Submitted by Ali Law Group PC on
On February 18, 2019, the New York City Commission of Human Rights announced that the New York City Human Rights Law (“NYCHRL”) will now protect against discrimination on the basis of hair. The NYCHRL generally prohibits discrimination by employers on the basis of age, alienage/citizenship, color, disability, gender, gender identity, marital/partnership status, national origin, pregnancy, race, religion, sexual orientation, and status as a veteran. Under the new law, discrimination on the basis of an individual’s natural hair or hairstyle will be considered a subset of race discrimination.
The NYC Commission on Human Rights (the “Commission”) issued guidance on race discrimination on the basis of hair and provides the following examples of practices that will now be considered a violation of NYCHRL’s anti-discrimination provisions, including:
- A grooming policy prohibiting twists, locs, braids, cornrows, Afros, Bantu knots, or fades;
- A grooming policy requiring employees to alter the state of their hair to conform to the company’s appearance standards, including having to straighten or relax hair (i.e., use chemicals or heat); or
- A grooming policy banning hair that extends a certain number of inches from the scalp, thereby limiting Afros.
The Commission also noted that discrimination can come in the form of facially neutral grooming policies related to characteristics that may not necessarily be associated with a protected class but that are discriminatorily applied. For instance, an employer violates the NYCHRL when it enforces a grooming policy banning the use of color/dye, extensions, and/or patterned or shaved hairstyles against Black employees only.
The NYCHRL also prohibits covered employees from harassing, imposing unfair conditions, or otherwise discriminating against employees based on aspects of their appearance associated with their race.

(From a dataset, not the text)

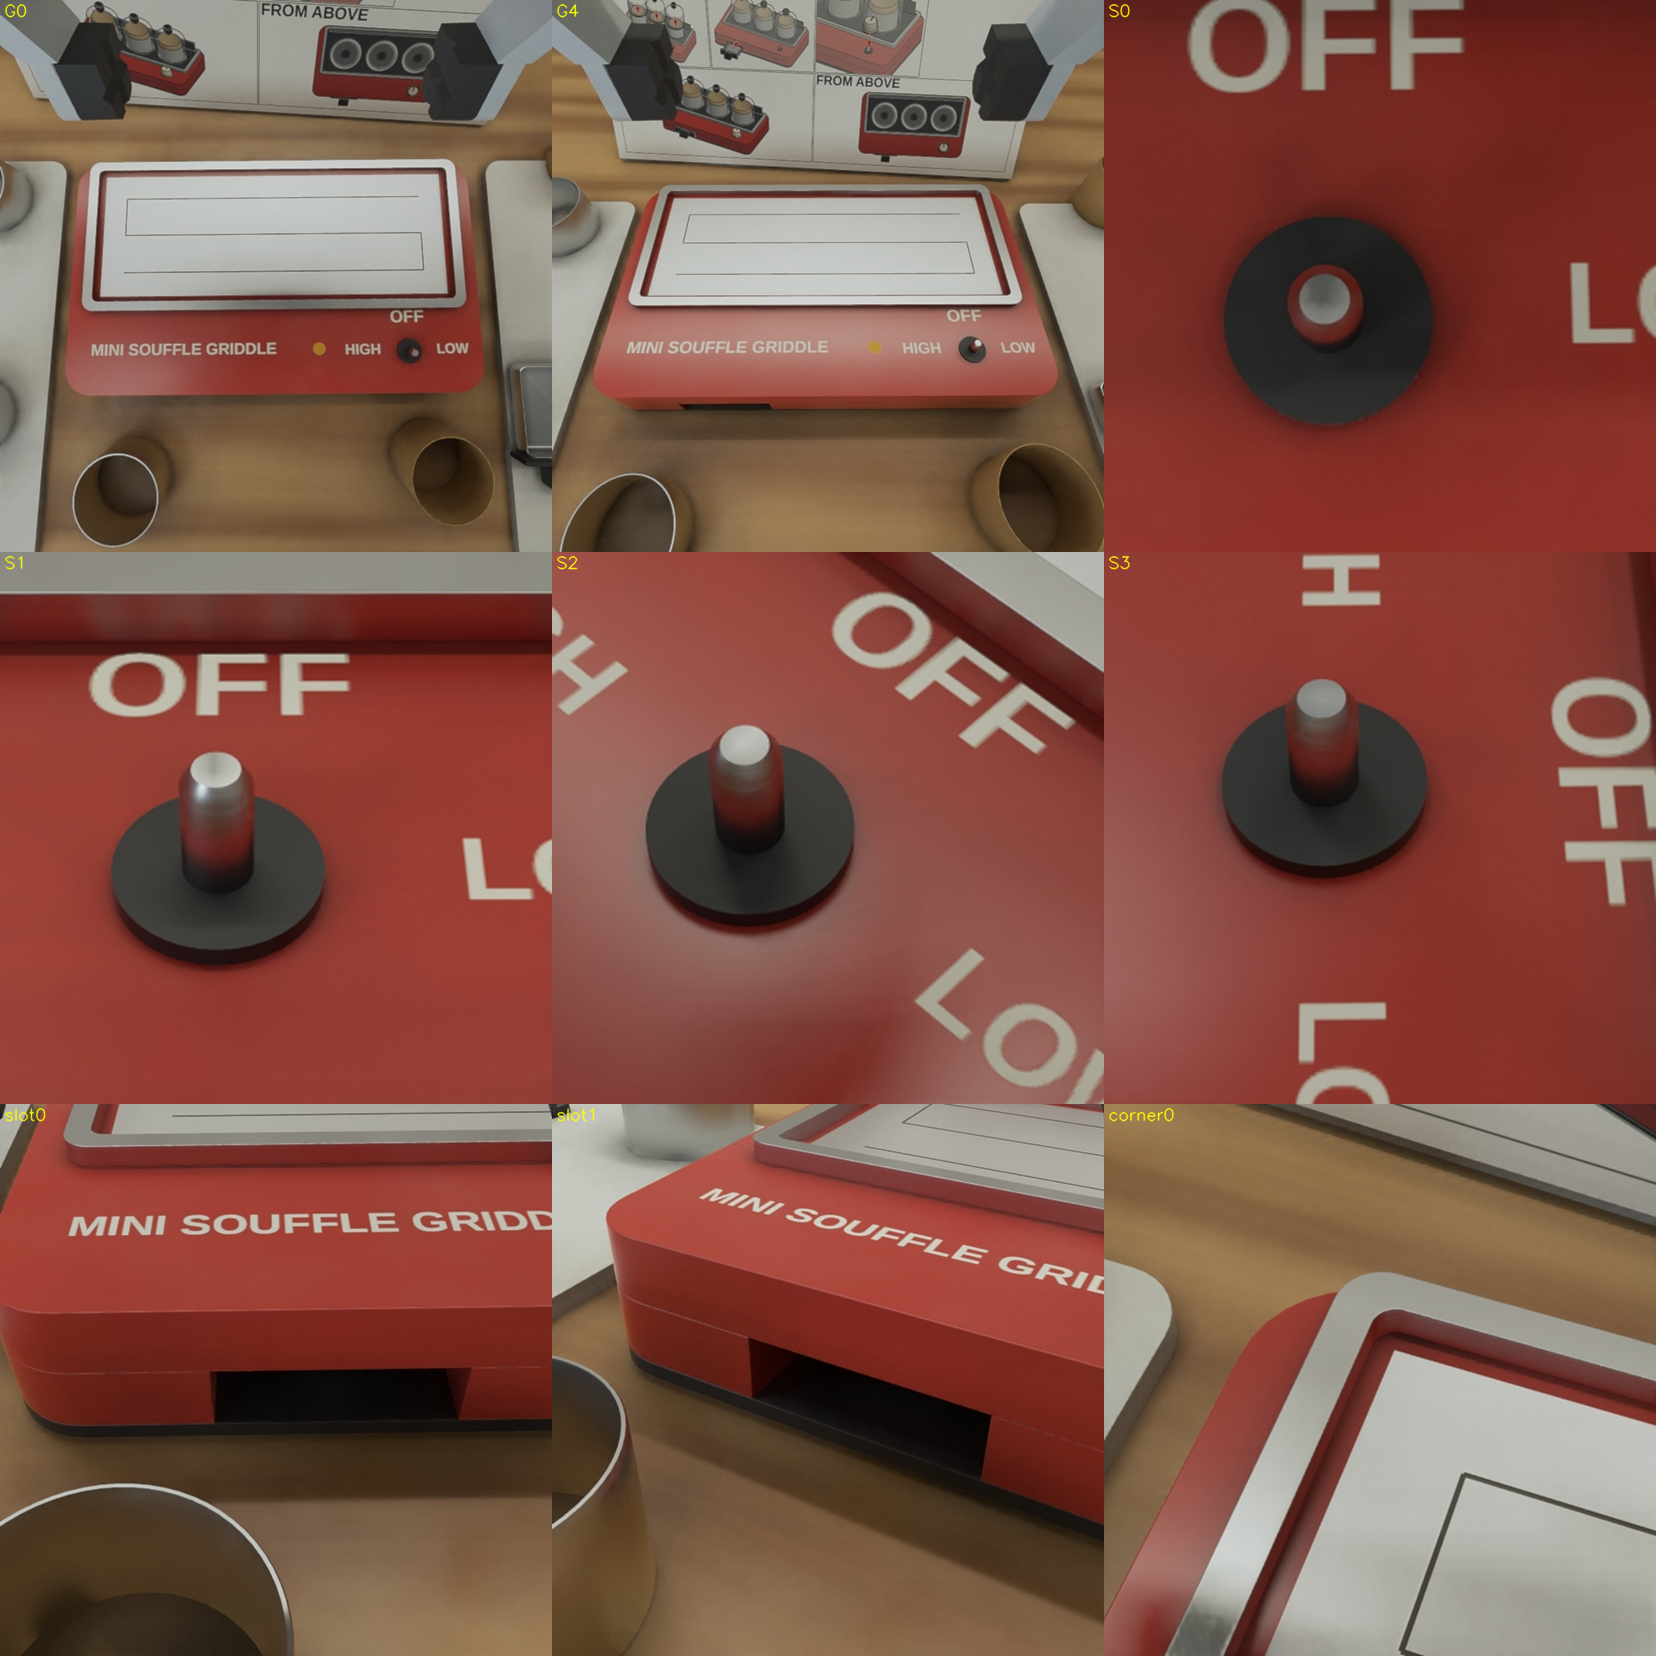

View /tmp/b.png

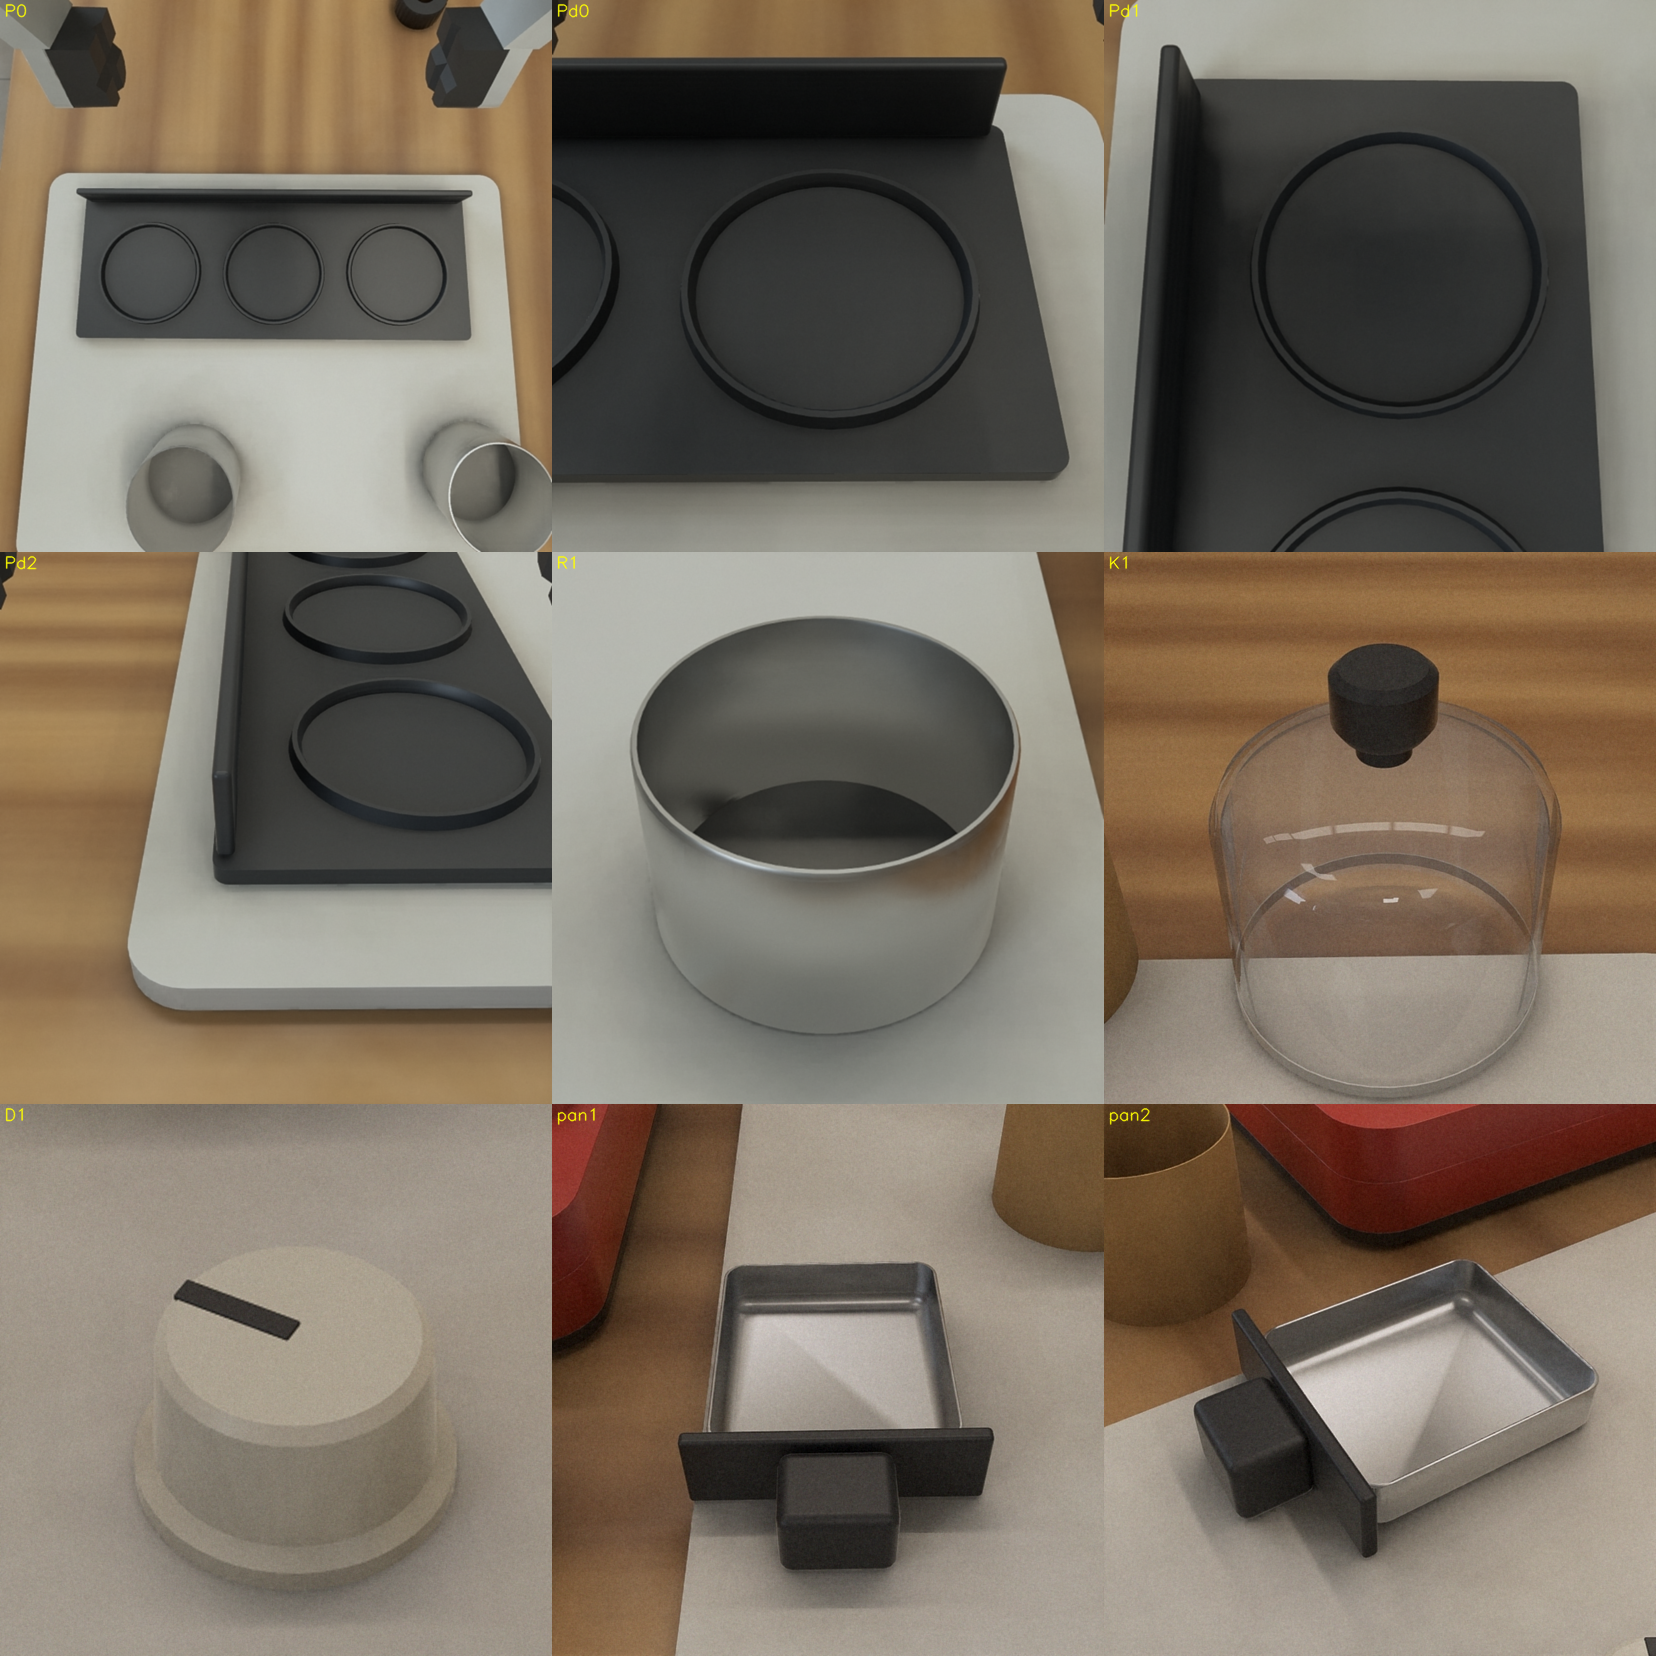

Examples of discrimination include:
- Forcing Black people to obtain supervisory approval prior to changing hairstyles, but not imposing the same requirement on other people.
- Requiring only Black employees to alter or cut their hair or risk losing their jobs.
- Telling a Black employee with locs that they cannot be in a customer-facing role unless they change their hairstyle.
- Refusing to hire a Black applicant with cornrows because her hairstyle does not fit the “image” the employer is trying to project for sales representatives.
- Mandating that Black employees hide their hair or hairstyle with a hat or visor.
Finally, employers may not ban, limit, or otherwise restrict natural hair or hairstyles associated with Black communities to promote a certain corporate image, because of customer preference, or under the guise of speculative health or safety concerns. An employee’s hair texture or hairstyle generally has no bearing on their ability to perform the essential functions of a job.
New York City employers should review their policies to ensure they are neutral and inclusive of ethnic and/or cultural practices related to hair.